Alamat email Anda tidak akan dipublikasikan. Ruas yang wajib ditandai *

8 Comment

  1. Aku sudah dua tahun lebih pakai Bolt mba momo. Dan gak ada masalah. Tapi memang harus dicampur wet food ya.

    Biar baunya kuat dan ada campuran airnya.

    Tapi kadang diselingi pakai tempe plus pala ayam plus wet food aja. Supaya sehat. Konon katanya pala ayam bisa menambah imun kucing.
    XD

    1. wah sudah lama yaa. kucingnya sudah dewasa juga. alhamdulillah nggak ada masalah ya.

      bener. dicampur biar aromanya kuat.
      belum pernah nyobain pakai tempe nih. nanti dicoba ah. tapi kuat berapa lama wetfoodnya? kalau dicampur tempe?

      1. Tempe nya direbus dulu.
        Nanti dihancurin pakai plastik. Atau pake blender juga bisa.
        Trus dicampur wet food.

        Aku sekarang lebih sering beli merk profeline warna hijau atau merah. Lumayan murah dan isinya ikan banget. Jadi cocok pas mau makan buat campuran tempe.

        Bisa kuat seminggu maksimal kalau di aku. Taruh kulkas. Lebih dari seminggu agak bau sih.

    1. iya. kayaknya emang yang bentuknya ikan emang lebih enak di lidah kucing.
      pernah pakai yang donat juga, dan kucing lebih suka yang bentuknya ikan.

  2. Aku dulu setia kasih Bolt buat kucing-kucingku. Cukup lama mereka makan Bolt. Dan mereka suka juga. Dan mereka jadi gemuk juga dengan konsumsi Bolt. Sekali beli langsung yang 20kg. Niatnya biar lebih irit. Soalnya kan harga 20kg lebih murah daripada beli yang kiloan.

    Sampai suatu ketika salah satu kucingku yang namanya Bruno sakit susah pipis. Haduh, ini sakitnya mahal sekali. Sampai harus dikateter. Dokternya bilang Bruno sudah ada batu di ginjalnya. Mana penyakitnya kambuhan dan makanan Bruno harus diganti dengan makanan khusus Urinary yang harganya aduhai mahalnya. Bruno tidak boleh makan yang lain kecuali makanan urinary tersebut selama enam bulan. Bahkan, ada vet yang bilang kucing kalau sudah kena FUS/FLUTD harus makan makanan urinary selamanya.

    Aku jadi kapok dan trauma. Aku tidak mau kucing-kucingku yang lain, Bubu dan Miko, kena penyakit yang sama juga.

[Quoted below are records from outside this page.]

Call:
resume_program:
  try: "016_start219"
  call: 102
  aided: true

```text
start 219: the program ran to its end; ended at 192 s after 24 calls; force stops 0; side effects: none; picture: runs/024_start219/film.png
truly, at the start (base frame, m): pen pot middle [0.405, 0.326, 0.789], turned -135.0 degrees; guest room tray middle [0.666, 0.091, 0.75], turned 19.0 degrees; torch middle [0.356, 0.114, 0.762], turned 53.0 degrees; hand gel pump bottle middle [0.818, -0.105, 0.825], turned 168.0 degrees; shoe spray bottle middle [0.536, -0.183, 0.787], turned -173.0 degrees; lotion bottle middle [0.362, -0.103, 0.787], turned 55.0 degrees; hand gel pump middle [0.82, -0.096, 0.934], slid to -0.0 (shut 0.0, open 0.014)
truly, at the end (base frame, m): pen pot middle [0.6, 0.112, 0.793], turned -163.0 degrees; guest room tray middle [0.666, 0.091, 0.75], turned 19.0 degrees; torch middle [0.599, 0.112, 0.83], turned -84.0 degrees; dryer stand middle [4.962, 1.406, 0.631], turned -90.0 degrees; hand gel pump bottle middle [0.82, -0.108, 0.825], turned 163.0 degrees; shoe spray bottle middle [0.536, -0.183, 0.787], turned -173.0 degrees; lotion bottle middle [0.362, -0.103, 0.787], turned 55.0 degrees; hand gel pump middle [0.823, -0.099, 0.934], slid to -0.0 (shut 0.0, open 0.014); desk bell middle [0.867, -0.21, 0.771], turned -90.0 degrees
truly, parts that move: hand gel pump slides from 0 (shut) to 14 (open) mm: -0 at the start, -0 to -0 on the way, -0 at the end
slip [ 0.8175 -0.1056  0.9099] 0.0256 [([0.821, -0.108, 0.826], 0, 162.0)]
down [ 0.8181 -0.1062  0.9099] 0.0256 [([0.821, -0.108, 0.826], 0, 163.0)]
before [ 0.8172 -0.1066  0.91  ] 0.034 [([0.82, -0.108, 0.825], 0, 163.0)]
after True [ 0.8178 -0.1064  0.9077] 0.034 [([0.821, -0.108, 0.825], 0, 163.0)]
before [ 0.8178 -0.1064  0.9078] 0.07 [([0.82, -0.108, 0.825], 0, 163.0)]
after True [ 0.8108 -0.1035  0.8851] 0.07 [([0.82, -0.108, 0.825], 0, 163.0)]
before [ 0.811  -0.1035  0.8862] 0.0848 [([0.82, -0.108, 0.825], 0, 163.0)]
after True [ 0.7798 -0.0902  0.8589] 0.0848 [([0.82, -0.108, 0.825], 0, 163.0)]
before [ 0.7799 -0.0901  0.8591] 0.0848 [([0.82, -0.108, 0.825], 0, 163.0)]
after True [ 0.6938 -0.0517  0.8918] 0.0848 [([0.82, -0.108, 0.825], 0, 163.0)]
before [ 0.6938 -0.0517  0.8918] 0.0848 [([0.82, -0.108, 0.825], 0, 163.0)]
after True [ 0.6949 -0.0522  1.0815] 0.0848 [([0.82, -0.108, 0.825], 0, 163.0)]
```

Jadi aku langsung ganti dry food-nya ke yang lebih mahal, tapi mudah-mudahan mutunya lebih bagus.

    Pemakaian jangka panjang Bolt (atau merek lain yang berkualitas rendah) juga katanya tidak baik. Lama-kelamaan bisa memengaruhi ginjalnya.

    Jadi demikianlah pengalamanku bersama Bolt. Intinya aku kapok memberi kucing-kucingku makanan yang murahnya kelewatan.

    1. Nah itu. Saya takutnya disitu dan juga banyak yang kisahnya demikian juga.

      Sekarang Bruno gimana? Sehat kan?

      Akhirnya pilihan makanan jatuh kemana Kim kalau boleh tahu.

  3. Bruno sekarang Alhamdulillah sehat. Setelah kambuh untuk kedua kali, aku jadi lebih ketat kasih makanan ke dia. Cuma boleh kasih dia dry dan wet food yang Royal Canin Urinary. Untuk Bubu dan Miko, aku ganti ke Equilibrio. Baca-baca review sih Equilibrio bagus juga. Soalnya mau ganti ke Pro Plan atau Royal Canin juga aku gak sanggup. Lol.